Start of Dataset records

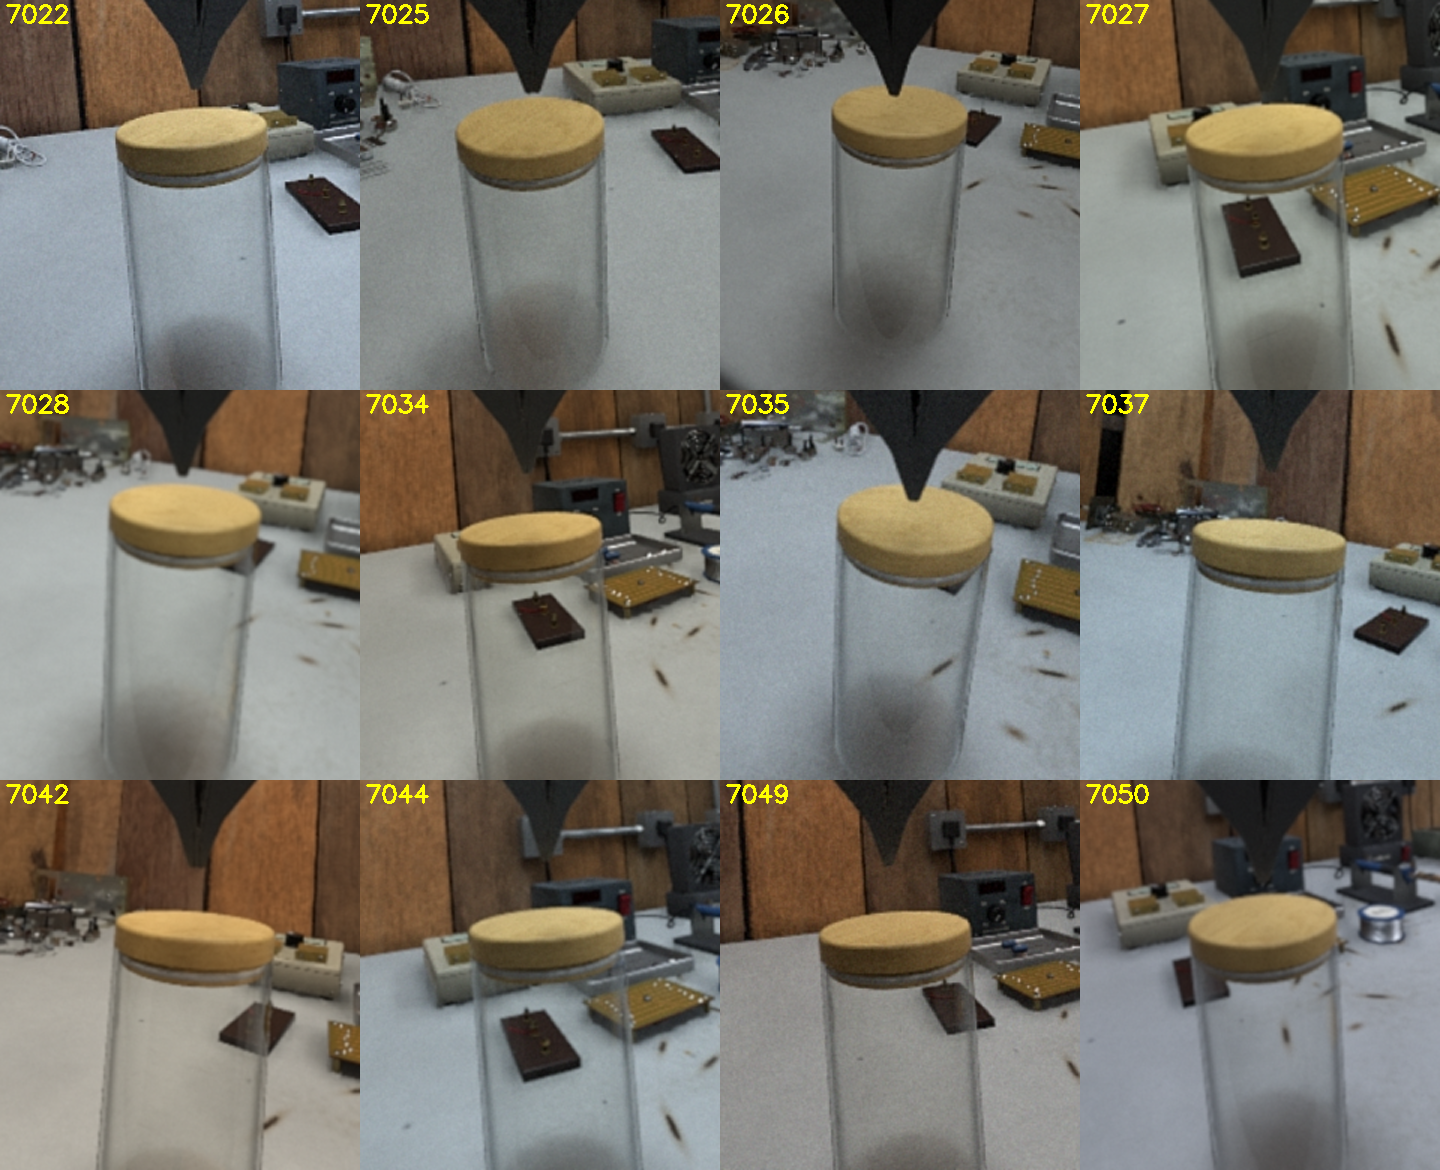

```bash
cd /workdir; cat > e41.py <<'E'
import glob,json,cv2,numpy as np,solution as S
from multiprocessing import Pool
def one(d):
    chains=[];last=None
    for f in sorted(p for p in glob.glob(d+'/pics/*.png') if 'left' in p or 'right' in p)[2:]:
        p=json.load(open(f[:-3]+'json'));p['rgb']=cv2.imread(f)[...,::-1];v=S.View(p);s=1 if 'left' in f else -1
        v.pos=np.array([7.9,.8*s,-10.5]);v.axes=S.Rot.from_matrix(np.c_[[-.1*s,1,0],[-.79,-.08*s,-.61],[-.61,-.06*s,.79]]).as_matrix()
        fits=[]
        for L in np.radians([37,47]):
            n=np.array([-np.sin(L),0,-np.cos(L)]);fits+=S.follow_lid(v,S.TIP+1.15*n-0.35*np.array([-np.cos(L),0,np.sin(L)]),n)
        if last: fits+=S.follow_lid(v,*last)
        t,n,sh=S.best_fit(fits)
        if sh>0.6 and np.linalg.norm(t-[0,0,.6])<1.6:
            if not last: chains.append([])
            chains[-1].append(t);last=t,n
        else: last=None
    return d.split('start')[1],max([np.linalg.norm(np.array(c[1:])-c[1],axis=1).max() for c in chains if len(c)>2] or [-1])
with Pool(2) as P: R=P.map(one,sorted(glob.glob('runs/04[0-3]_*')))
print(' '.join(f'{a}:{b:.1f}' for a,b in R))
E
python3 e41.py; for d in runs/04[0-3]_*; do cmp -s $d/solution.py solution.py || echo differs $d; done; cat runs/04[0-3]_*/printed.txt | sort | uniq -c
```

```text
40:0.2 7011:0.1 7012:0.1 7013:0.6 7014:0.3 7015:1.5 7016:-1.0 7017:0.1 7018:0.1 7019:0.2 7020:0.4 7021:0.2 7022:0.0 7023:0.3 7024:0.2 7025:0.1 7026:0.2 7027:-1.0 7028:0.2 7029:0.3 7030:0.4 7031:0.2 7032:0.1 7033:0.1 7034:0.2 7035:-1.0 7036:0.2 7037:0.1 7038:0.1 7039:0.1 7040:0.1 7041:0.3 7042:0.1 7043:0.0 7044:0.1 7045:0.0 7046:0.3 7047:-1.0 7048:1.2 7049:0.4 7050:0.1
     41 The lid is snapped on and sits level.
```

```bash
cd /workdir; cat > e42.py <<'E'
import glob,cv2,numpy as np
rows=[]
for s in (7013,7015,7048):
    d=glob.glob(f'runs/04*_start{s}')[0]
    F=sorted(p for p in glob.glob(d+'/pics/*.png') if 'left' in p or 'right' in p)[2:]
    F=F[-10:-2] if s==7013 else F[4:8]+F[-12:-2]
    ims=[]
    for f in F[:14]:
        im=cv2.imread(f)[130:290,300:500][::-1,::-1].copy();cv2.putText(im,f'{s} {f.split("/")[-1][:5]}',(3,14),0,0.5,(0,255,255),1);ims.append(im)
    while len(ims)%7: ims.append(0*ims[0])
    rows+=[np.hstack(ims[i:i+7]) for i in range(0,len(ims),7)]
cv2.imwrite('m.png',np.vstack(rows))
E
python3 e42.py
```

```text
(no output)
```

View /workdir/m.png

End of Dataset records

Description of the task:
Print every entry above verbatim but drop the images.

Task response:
```bash
cd /workdir; cat > e41.py <<'E'
import glob,json,cv2,numpy as np,solution as S
from multiprocessing import Pool
def one(d):
    chains=[];last=None
    for f in sorted(p for p in glob.glob(d+'/pics/*.png') if 'left' in p or 'right' in p)[2:]:
        p=json.load(open(f[:-3]+'json'));p['rgb']=cv2.imread(f)[...,::-1];v=S.View(p);s=1 if 'left' in f else -1
        v.pos=np.array([7.9,.8*s,-10.5]);v.axes=S.Rot.from_matrix(np.c_[[-.1*s,1,0],[-.79,-.08*s,-.61],[-.61,-.06*s,.79]]).as_matrix()
        fits=[]
        for L in np.radians([37,47]):
            n=np.array([-np.sin(L),0,-np.cos(L)]);fits+=S.follow_lid(v,S.TIP+1.15*n-0.35*np.array([-np.cos(L),0,np.sin(L)]),n)
        if last: fits+=S.follow_lid(v,*last)
        t,n,sh=S.best_fit(fits)
        if sh>0.6 and np.linalg.norm(t-[0,0,.6])<1.6:
            if not last: chains.append([])
            chains[-1].append(t);last=t,n
        else: last=None
    return d.split('start')[1],max([np.linalg.norm(np.array(c[1:])-c[1],axis=1).max() for c in chains if len(c)>2] or [-1])
with Pool(2) as P: R=P.map(one,sorted(glob.glob('runs/04[0-3]_*')))
print(' '.join(f'{a}:{b:.1f}' for a,b in R))
E
python3 e41.py; for d in runs/04[0-3]_*; do cmp -s $d/solution.py solution.py || echo differs $d; done; cat runs/04[0-3]_*/printed.txt | sort | uniq -c
```

```text
40:0.2 7011:0.1 7012:0.1 7013:0.6 7014:0.3 7015:1.5 7016:-1.0 7017:0.1 7018:0.1 7019:0.2 7020:0.4 7021:0.2 7022:0.0 7023:0.3 7024:0.2 7025:0.1 7026:0.2 7027:-1.0 7028:0.2 7029:0.3 7030:0.4 7031:0.2 7032:0.1 7033:0.1 7034:0.2 7035:-1.0 7036:0.2 7037:0.1 7038:0.1 7039:0.1 7040:0.1 7041:0.3 7042:0.1 7043:0.0 7044:0.1 7045:0.0 7046:0.3 7047:-1.0 7048:1.2 7049:0.4 7050:0.1
     41 The lid is snapped on and sits level.
```

```bash
cd /workdir; cat > e42.py <<'E'
import glob,cv2,numpy as np
rows=[]
for s in (7013,7015,7048):
    d=glob.glob(f'runs/04*_start{s}')[0]
    F=sorted(p for p in glob.glob(d+'/pics/*.png') if 'left' in p or 'right' in p)[2:]
    F=F[-10:-2] if s==7013 else F[4:8]+F[-12:-2]
    ims=[]
    for f in F[:14]:
        im=cv2.imread(f)[130:290,300:500][::-1,::-1].copy();cv2.putText(im,f'{s} {f.split("/")[-1][:5]}',(3,14),0,0.5,(0,255,255),1);ims.append(im)
    while len(ims)%7: ims.append(0*ims[0])
    rows+=[np.hstack(ims[i:i+7]) for i in range(0,len(ims),7)]
cv2.imwrite('m.png',np.vstack(rows))
E
python3 e42.py
```

```text
(no output)
```

View /workdir/m.png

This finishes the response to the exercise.